Abstract

The use of clinical genetics evaluations and testing for infants with congenital heart defects (CHDs) is subject to practice variation. This single-institution cross-sectional study of all inpatient infants with severe CHDs evaluated 440 patients using a cardiovascular genetics service (2014–2019). In total, 376 (85.5%) had chromosome microarray (CMA), of which 55 (14.6%) were diagnostic in syndromic (N = 35) or isolated (N = 20) presentations. Genetic diagnoses were made in all CHD classes. Diagnostic yield was higher in syndromic appearing infants, but geneticists’ dysmorphology exams lacked complete sensitivity and 6.5% of isolated CHD cases had diagnostic CMA. Interestingly, diagnostic results (15.8%) in left ventricular outflow tract obstruction (LVOTO) defects occurred most often in patients with isolated CHD. Geneticists’ evaluations were particularly important for second-tier molecular testing (10.5% test-specific yield), bringing the overall genetic testing yield to 17%. We assess these results in the context of previous studies.

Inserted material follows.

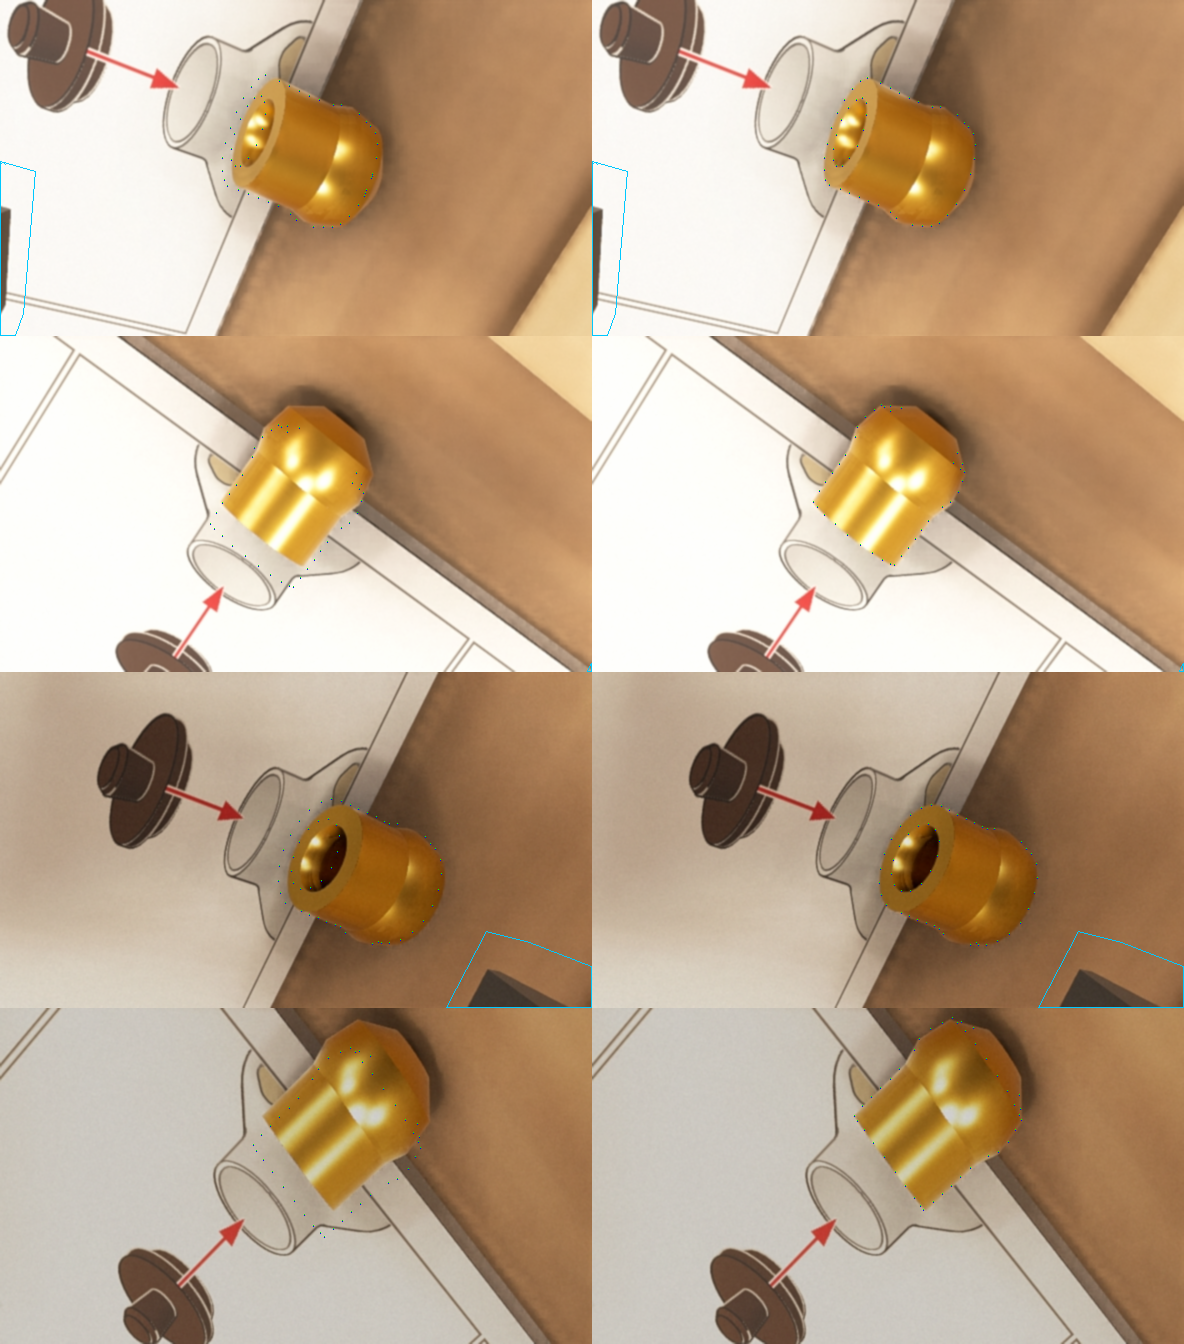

Cumulative evidence provides a rationale for comprehensive, standardized genetic evaluation in infants with severe CHDs regardless of lesion or extracardiac anomalies because genetic diagnoses that impact care are easily missed. These findings support routine CMA testing in infants with severe CHDs and underscore the importance of copy-number analysis with newer testing strategies such as exome and genome sequencing.

Highlights

  • Congenital heart defects (CHDs) are the most prevalent type of birth defect, with an estimated global prevalence of ~1–2% [1,2]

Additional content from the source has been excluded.